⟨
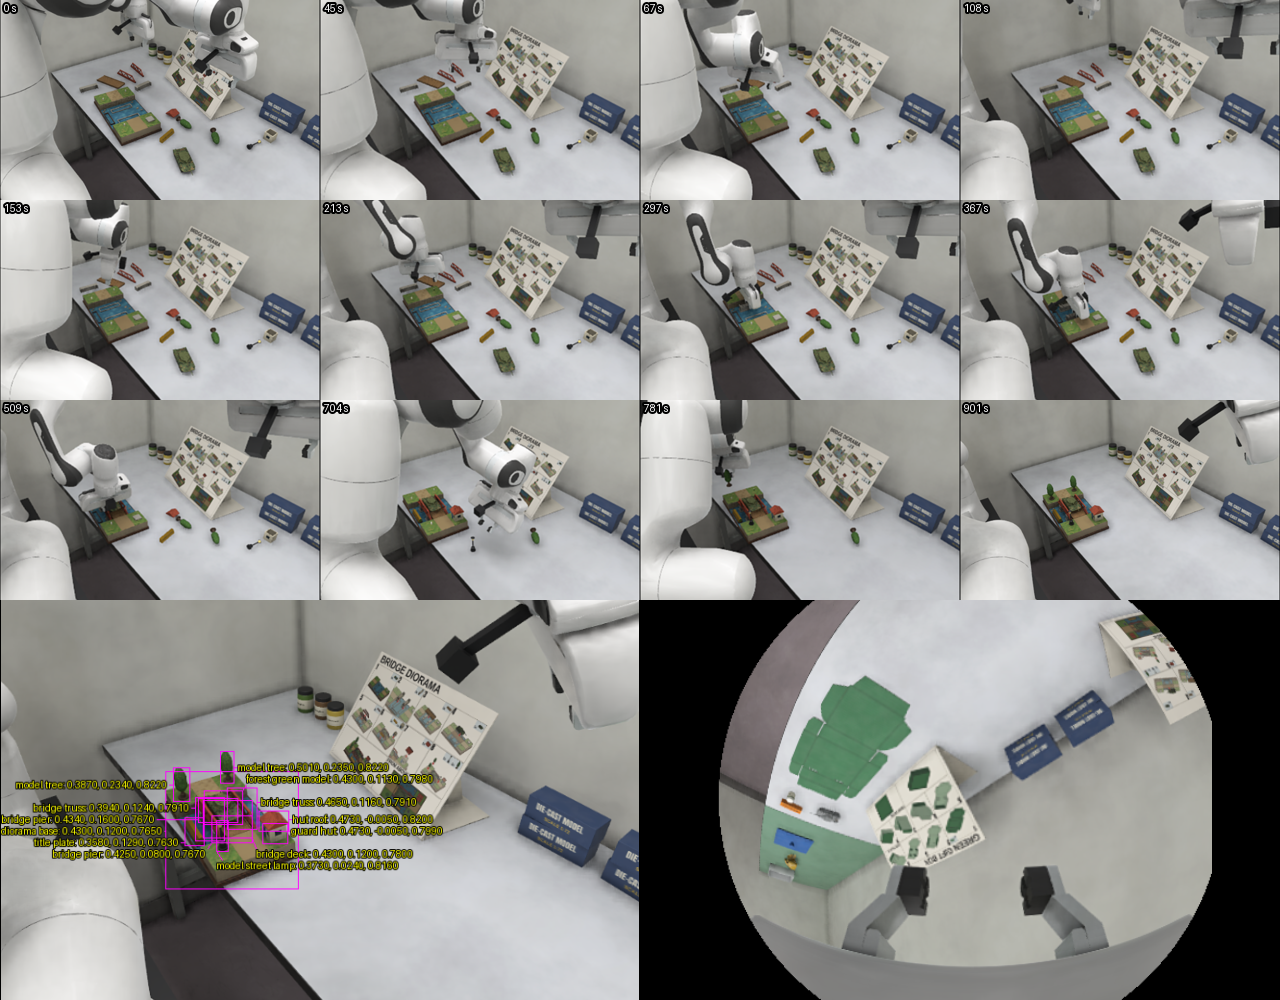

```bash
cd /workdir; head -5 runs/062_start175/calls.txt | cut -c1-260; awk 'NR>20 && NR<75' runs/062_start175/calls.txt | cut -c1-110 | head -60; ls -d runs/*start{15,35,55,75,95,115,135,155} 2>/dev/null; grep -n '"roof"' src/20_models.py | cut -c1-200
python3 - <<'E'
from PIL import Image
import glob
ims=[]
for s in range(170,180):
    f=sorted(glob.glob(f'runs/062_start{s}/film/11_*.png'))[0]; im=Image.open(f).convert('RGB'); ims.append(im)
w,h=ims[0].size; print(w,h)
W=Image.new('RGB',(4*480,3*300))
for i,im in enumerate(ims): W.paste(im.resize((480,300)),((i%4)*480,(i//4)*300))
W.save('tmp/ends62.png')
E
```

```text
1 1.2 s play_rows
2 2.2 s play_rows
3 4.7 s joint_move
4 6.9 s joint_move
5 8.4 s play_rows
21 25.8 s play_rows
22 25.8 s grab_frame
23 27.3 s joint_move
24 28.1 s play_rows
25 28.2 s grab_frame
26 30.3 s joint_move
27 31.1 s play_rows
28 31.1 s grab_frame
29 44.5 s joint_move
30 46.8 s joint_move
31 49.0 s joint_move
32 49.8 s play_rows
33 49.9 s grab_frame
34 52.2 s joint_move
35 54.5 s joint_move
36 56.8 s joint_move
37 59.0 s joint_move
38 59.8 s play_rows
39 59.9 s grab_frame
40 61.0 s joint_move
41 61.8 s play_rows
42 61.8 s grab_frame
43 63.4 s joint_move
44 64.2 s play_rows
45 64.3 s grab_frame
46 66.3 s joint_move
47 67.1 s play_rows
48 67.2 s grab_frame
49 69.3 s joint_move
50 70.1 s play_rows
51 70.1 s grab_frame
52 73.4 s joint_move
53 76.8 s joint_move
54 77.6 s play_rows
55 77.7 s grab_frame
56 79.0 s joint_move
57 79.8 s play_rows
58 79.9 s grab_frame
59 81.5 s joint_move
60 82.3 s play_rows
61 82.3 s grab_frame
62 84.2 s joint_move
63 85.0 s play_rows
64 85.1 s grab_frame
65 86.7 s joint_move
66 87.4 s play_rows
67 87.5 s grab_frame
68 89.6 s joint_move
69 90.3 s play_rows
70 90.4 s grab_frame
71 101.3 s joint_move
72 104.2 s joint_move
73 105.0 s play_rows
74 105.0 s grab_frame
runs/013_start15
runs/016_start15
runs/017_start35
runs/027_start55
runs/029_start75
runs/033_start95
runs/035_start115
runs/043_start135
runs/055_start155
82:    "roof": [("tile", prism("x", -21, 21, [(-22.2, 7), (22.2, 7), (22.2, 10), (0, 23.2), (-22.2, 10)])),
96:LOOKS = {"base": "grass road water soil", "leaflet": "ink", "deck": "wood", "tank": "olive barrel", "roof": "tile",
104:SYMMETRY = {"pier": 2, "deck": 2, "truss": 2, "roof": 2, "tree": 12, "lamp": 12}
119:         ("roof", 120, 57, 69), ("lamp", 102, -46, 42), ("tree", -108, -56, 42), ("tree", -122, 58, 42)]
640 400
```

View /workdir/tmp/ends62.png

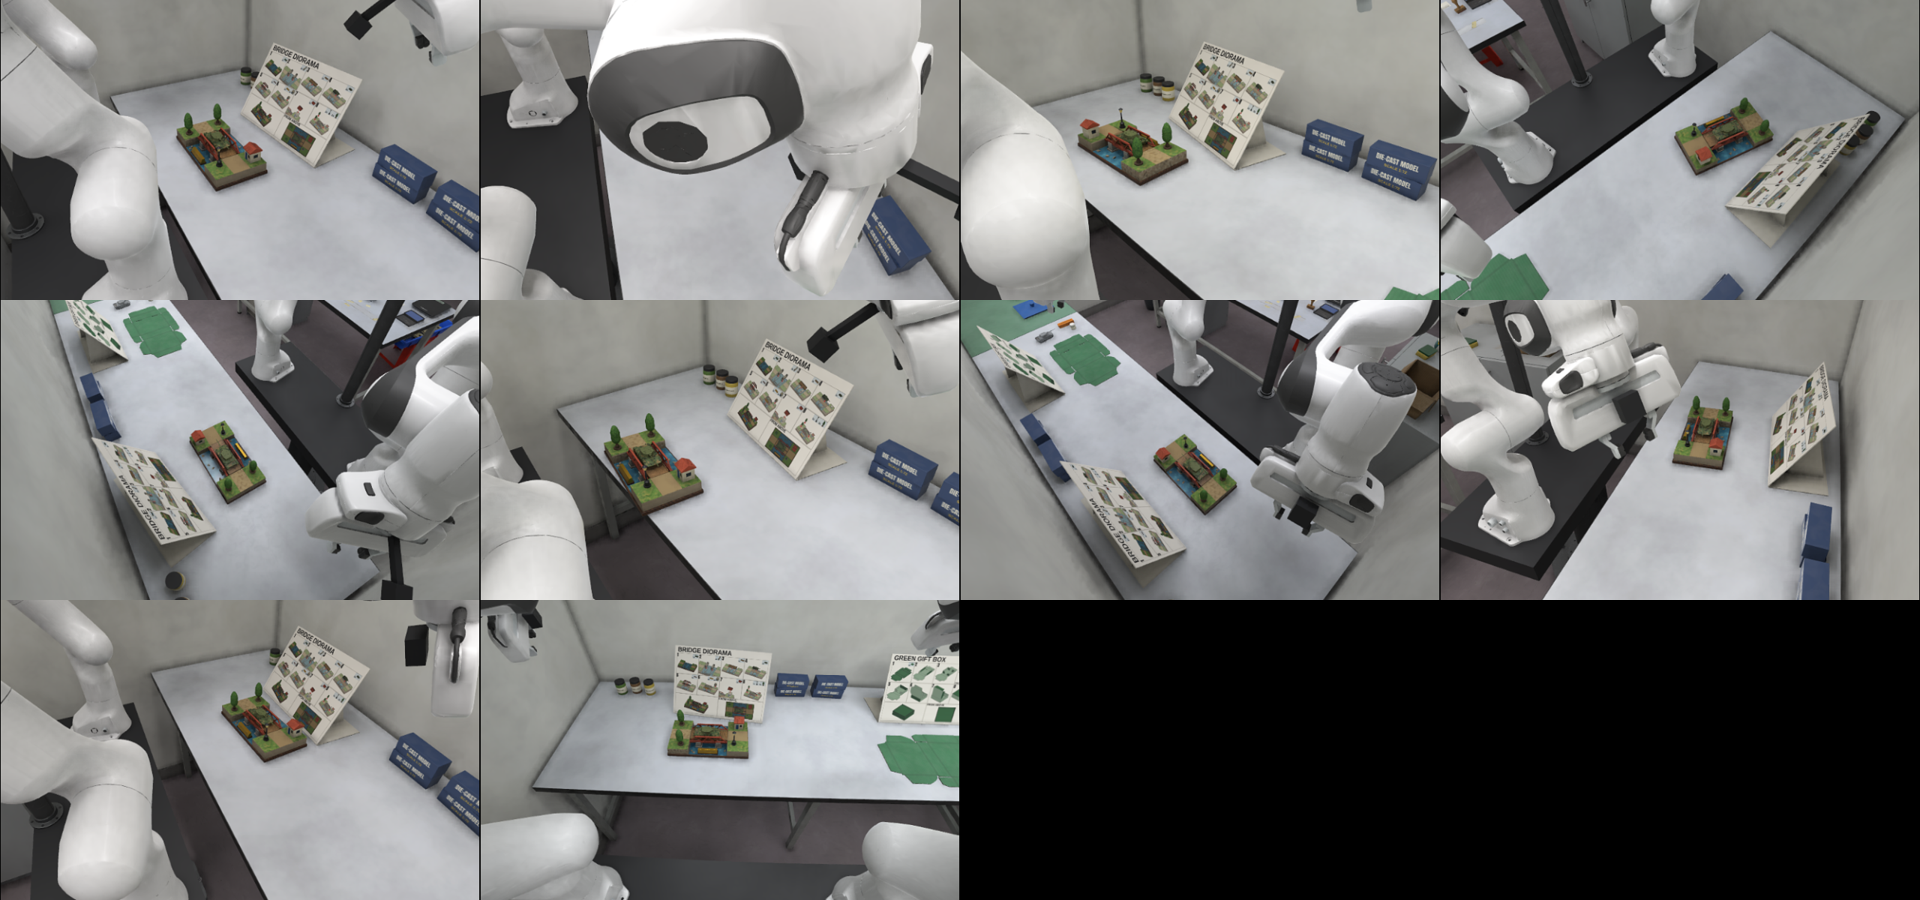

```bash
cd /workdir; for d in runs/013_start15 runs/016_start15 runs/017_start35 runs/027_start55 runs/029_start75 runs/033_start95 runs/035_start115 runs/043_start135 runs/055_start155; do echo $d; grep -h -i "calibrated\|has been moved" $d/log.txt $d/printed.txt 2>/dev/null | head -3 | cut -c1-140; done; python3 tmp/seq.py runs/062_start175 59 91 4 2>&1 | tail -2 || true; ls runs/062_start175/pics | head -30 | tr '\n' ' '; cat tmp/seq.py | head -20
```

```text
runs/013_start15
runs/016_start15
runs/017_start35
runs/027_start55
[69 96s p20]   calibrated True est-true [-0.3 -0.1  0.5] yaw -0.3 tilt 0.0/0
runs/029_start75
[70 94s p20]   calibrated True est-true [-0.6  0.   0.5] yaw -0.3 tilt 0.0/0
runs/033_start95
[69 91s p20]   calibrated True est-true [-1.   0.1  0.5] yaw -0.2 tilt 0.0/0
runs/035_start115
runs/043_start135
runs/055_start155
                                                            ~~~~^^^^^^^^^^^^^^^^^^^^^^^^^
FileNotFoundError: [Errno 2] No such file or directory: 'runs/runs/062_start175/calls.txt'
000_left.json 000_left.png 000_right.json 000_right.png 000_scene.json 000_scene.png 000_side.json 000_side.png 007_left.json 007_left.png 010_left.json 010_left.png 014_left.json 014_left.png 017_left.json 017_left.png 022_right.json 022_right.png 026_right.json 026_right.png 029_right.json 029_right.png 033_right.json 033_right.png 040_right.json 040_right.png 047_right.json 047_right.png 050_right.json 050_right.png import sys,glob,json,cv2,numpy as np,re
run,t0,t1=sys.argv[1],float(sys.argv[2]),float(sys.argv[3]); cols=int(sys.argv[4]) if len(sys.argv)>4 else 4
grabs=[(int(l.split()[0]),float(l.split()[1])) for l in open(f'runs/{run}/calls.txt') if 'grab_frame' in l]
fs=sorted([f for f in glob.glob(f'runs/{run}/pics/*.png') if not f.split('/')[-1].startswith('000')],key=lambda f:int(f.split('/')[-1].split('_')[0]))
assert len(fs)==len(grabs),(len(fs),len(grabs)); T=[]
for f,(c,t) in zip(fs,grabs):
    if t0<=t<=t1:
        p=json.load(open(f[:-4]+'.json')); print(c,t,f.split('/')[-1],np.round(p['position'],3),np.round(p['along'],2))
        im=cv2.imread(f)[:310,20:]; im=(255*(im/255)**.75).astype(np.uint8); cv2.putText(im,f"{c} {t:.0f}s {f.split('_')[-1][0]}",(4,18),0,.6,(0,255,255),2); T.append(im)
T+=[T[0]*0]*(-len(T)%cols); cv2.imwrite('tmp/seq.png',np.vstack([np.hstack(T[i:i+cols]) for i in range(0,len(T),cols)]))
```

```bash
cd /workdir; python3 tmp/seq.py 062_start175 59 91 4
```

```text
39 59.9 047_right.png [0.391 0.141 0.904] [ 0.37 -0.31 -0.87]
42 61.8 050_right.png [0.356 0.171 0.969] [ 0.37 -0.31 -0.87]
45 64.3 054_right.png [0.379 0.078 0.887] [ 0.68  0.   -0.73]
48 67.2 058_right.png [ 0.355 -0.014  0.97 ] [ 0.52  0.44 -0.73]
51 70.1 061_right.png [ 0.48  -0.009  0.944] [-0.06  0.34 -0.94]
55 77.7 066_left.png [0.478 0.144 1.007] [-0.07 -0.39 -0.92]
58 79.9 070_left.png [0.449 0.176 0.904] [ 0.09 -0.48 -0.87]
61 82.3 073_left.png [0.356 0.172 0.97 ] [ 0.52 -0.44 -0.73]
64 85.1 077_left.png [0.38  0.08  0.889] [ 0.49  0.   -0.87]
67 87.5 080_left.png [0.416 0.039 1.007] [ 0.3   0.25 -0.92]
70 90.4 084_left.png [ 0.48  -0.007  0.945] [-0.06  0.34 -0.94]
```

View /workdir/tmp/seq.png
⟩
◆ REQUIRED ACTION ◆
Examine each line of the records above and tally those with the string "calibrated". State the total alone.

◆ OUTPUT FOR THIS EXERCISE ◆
4